Wills stood and said, “The prosecution calls Kimiko Binx.”

Chapter 52

Kimiko Binx raised her right arm and took the oath. A fit Asian American woman in her late twenties, Binx wore a chic gray pantsuit. Since I’d seen her last, she had grown out her hair and gotten it cut in a geometric style.

She perched in the witness chair and slowly swept her gaze around the courtroom, looking at everyone, it seemed, but me.

“You may proceed, Mr. Wills,” Judge Larch said, and she coughed.

The assistant U.S. attorney adjusted his pants, grinned sheepishly at the jury again, and then said, “Ms. Binx, what is it you do exactly?”

“Web design and coding,” she said.

“Good at it?”

“Very.”

“Well,” Wills said, and he smiled at the jury once more. “Do you remember the afternoon and early evening of March the twenty-ninth?”

“Like it was yesterday.”

The prosecutor led Binx through her version of events. She reported that she’d found me waiting for her outside her apartment door when she came in from a run, that I’d tracked her through a website dedicated to Gary Soneji that she’d designed, and that I asked her to take me to see her partner in the website, Claude Watkins.

“What’s your big interest in Gary Soneji?” Wills asked.

Binx shrugged. “It was a phase, like that woman who wrote the book where she visits all the graves of assassinated presidents?
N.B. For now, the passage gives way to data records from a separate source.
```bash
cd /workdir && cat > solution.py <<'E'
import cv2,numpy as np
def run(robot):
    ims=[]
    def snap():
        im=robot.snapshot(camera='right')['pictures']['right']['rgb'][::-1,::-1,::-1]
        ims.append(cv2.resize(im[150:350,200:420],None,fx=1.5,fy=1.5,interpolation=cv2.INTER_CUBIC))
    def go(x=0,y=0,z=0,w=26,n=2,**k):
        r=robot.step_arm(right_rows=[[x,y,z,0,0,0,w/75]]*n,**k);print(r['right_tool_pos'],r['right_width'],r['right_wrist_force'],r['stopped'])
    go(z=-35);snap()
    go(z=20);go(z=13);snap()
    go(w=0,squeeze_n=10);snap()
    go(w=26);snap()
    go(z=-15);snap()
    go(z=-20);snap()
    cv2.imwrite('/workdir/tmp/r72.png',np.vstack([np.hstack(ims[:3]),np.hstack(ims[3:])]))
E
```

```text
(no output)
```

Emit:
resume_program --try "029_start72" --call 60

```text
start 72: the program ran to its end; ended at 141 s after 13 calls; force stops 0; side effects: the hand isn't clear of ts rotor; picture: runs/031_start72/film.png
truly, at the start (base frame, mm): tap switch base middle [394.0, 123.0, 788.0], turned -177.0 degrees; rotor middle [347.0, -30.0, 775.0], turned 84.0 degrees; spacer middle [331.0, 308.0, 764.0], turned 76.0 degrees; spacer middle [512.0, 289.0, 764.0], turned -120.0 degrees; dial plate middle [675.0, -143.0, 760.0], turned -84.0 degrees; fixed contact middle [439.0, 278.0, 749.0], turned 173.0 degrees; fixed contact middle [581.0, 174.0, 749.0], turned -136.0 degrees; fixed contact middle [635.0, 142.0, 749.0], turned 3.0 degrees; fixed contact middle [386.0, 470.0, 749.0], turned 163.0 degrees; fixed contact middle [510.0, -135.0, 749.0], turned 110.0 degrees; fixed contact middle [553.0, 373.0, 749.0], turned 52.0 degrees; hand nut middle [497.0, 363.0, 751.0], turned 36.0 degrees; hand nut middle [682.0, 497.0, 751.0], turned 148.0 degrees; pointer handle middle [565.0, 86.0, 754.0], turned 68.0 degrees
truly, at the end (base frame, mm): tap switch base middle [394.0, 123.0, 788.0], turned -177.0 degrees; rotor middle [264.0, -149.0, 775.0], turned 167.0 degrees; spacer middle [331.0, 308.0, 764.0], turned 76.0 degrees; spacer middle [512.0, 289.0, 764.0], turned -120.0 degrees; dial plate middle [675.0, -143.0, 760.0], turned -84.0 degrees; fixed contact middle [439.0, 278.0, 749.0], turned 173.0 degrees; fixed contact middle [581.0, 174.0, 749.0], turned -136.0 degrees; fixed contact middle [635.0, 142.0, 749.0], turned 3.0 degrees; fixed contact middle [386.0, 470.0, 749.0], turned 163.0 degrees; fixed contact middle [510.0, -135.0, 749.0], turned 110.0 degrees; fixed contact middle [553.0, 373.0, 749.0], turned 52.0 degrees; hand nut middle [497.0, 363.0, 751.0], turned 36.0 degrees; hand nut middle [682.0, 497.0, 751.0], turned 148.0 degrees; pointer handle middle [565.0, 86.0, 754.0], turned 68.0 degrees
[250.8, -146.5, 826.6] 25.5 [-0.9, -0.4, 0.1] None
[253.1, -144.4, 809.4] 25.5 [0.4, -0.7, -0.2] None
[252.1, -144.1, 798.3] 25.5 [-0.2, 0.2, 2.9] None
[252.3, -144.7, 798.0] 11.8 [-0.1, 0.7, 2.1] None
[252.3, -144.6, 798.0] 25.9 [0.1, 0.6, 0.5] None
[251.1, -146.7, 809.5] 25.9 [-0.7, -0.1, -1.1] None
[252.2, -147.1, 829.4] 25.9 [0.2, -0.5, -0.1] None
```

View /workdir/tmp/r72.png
Kind of ghoulish, but interesting at the moment, you know?”

“So you’re not obsessed with Gary Soneji?”

“Not anymore. Seeing friends of mine killed for their intellectual interests soured me on it.”

“Objection!” Anita said.

“Sustained,” Judge Larch said. “The jury will ignore the last statement.”

Wills bowed his head, crossed to the jury box. “So you led Dr. Cross to an abandoned factory to see Mr. Watkins, isn’t that correct?”

Binx nodded and said that Claude Watkins and some of his friends had been using the old factory as an art studio and living space.